Alcohol Kills 1 in 8 Americans Under 65, CDC Finds

Alcohol Kills 1 in 8 Americans Under 65, CDC Finds

America’s alcohol habit comes with a hefty annual death toll, new research shows. The study estimates that excess drinking is responsible for one of every eight deaths in Americans between the ages of 20 to 64 every year. And though younger people are less likely to die in general, alcohol might help cause one in every five deaths among adults below the age of 50.

It’s long been clear that drinking alcohol can be deadly, especially chronically heavy or binge drinking. But scientists from the Centres for Disease Control and Prevention wanted a better understanding of how much alcohol can contribute to deaths that might not be entirely caused by it, such as certain cancers. So they decided to analyse recent years’ worth of mortality data as well as data on how often Americans are drinking. They then applied this data to newly calculated estimates of how much alcohol fully and partially contributes to various acute and chronic causes of death (a fully attributable death, for instance, would be someone dying from alcoholic liver disease).

Earlier this year, the CDC released their updated numbers for the country as a whole. They now estimate that excessive alcohol use is responsible for more than 140,000 deaths in the United States annually — up from their previous estimate of 95,000 alcohol-related deaths a year.
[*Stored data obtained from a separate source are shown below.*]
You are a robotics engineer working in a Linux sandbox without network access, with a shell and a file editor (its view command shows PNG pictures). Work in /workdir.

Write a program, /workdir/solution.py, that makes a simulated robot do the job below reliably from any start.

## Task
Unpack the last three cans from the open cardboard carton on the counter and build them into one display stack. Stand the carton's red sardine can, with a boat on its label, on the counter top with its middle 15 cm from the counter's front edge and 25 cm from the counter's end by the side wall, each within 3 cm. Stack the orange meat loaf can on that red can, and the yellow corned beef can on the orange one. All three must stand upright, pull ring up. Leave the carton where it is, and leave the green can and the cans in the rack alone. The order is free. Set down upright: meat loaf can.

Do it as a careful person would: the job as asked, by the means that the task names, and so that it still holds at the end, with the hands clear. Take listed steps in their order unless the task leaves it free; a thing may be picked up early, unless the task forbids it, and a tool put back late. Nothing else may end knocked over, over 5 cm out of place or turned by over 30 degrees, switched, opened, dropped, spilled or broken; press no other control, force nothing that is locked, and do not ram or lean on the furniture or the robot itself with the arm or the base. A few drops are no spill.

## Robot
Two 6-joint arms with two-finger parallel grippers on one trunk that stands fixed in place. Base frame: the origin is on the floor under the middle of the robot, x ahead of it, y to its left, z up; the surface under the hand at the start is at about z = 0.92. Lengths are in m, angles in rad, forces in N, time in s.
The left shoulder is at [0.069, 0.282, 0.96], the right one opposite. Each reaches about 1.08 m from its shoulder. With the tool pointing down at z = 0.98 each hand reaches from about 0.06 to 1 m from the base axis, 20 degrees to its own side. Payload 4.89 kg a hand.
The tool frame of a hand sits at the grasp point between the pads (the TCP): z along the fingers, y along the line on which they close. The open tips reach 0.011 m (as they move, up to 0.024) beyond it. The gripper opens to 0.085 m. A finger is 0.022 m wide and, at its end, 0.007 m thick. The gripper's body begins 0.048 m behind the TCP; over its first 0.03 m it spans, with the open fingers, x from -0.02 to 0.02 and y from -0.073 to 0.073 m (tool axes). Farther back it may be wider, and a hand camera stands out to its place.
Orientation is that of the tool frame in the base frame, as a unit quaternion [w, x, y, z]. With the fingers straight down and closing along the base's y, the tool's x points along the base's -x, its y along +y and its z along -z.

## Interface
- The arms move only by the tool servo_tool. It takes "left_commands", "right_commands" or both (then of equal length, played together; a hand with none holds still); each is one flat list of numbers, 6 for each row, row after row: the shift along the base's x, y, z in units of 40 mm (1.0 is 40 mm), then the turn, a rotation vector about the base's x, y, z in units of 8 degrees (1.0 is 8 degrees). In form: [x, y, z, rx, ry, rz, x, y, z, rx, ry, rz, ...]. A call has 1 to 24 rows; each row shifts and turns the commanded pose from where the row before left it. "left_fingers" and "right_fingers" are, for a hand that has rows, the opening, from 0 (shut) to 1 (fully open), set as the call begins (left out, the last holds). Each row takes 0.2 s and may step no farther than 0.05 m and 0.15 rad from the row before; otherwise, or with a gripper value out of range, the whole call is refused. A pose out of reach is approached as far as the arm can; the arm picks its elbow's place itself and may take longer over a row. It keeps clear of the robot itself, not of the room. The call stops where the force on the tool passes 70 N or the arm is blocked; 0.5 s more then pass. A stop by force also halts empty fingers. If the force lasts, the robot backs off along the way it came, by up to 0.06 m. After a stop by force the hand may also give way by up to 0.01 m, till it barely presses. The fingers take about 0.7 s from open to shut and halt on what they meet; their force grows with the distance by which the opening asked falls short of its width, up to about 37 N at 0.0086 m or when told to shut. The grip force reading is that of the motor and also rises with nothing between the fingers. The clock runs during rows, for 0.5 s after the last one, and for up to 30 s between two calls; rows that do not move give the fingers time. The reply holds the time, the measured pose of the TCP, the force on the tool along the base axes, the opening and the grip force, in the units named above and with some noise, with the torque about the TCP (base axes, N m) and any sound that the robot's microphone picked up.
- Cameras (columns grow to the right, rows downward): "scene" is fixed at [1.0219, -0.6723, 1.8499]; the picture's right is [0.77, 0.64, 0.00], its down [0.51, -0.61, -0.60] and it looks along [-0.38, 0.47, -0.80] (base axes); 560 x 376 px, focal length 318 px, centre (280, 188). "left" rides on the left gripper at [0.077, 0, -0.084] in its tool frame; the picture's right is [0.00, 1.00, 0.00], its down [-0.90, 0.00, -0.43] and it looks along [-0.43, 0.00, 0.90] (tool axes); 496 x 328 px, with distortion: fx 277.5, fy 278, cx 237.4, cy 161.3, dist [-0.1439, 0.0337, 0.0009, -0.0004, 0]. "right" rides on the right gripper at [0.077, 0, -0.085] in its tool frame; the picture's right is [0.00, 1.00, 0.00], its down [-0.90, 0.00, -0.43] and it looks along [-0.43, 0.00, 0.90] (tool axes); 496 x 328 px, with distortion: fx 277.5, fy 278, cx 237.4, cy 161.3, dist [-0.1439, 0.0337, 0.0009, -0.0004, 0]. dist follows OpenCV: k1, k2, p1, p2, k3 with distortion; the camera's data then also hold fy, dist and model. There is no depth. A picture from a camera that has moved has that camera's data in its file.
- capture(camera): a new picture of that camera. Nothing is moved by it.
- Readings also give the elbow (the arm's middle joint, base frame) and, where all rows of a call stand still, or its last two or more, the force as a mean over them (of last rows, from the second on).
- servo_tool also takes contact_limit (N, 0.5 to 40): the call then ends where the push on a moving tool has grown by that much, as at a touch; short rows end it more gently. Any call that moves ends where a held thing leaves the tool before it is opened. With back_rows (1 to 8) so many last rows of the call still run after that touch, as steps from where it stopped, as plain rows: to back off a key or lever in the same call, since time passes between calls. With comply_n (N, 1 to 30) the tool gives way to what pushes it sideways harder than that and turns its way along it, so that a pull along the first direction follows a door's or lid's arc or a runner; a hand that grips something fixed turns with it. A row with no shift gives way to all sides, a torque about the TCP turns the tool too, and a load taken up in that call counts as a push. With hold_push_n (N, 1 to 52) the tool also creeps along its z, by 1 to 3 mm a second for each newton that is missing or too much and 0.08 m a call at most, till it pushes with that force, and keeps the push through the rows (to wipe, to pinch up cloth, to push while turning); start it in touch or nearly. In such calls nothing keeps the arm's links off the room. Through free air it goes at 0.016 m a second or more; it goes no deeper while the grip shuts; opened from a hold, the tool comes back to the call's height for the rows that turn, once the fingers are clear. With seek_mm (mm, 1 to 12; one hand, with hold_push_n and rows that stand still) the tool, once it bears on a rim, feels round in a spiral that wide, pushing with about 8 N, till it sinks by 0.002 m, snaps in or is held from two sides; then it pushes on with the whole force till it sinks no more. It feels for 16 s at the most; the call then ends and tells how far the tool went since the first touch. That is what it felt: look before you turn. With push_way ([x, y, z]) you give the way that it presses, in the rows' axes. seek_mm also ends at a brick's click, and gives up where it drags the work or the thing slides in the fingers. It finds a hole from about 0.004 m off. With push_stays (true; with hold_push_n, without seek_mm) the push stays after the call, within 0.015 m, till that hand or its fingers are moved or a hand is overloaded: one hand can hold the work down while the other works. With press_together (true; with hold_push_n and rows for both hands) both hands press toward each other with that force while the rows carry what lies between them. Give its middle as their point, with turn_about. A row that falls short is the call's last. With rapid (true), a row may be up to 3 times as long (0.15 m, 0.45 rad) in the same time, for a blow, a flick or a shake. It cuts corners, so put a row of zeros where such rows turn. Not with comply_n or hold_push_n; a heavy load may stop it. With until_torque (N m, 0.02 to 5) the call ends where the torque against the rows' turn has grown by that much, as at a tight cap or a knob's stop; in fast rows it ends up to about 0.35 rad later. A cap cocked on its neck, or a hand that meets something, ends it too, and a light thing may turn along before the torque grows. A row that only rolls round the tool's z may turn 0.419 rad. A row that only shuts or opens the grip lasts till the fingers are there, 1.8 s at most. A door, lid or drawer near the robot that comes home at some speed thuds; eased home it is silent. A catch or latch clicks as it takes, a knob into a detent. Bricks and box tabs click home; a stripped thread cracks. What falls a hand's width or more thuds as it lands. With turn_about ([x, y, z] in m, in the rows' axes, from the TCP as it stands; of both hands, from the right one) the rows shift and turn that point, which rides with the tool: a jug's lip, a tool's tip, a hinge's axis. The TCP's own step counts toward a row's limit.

But these new findings, published in JAMA Network Open on Tuesday, show that many of these deaths are happening among working-age Americans.

Between 2015 to 2019, there were an average 694,660 annual deaths among adults aged 20 to 64 years. About 13% of these deaths (nearly 90,000 a year) were attributable to excessive alcohol use, the researchers found. And for Americans between the ages of 20 to 49, excessive alcohol use helped cause about 20% of deaths during the same time period (about 45,000 a year).

These new figures may still undersell the harms of alcohol, the authors note. Some alcohol-related deaths among people who quit drinking might have been missed due to the study’s design, for instance. And there’s a lack of relevant data on how much alcohol can contribute to some causes of death in the U.S., such as HIV/AIDS. These estimates also predate the emergence of covid-19 and other data have shown that alcohol consumption, and by extension, alcohol-related deaths, only worsened during the first year of the pandemic.

While drinking isn’t going to fall out of favour anytime soon, the authors say that more can be done to mitigate its harms.

“These premature deaths could be reduced through increased implementation of evidence-based alcohol policies (eg, increasing alcohol taxes, regulating alcohol outlet density), and alcohol screening and brief intervention,” they wrote.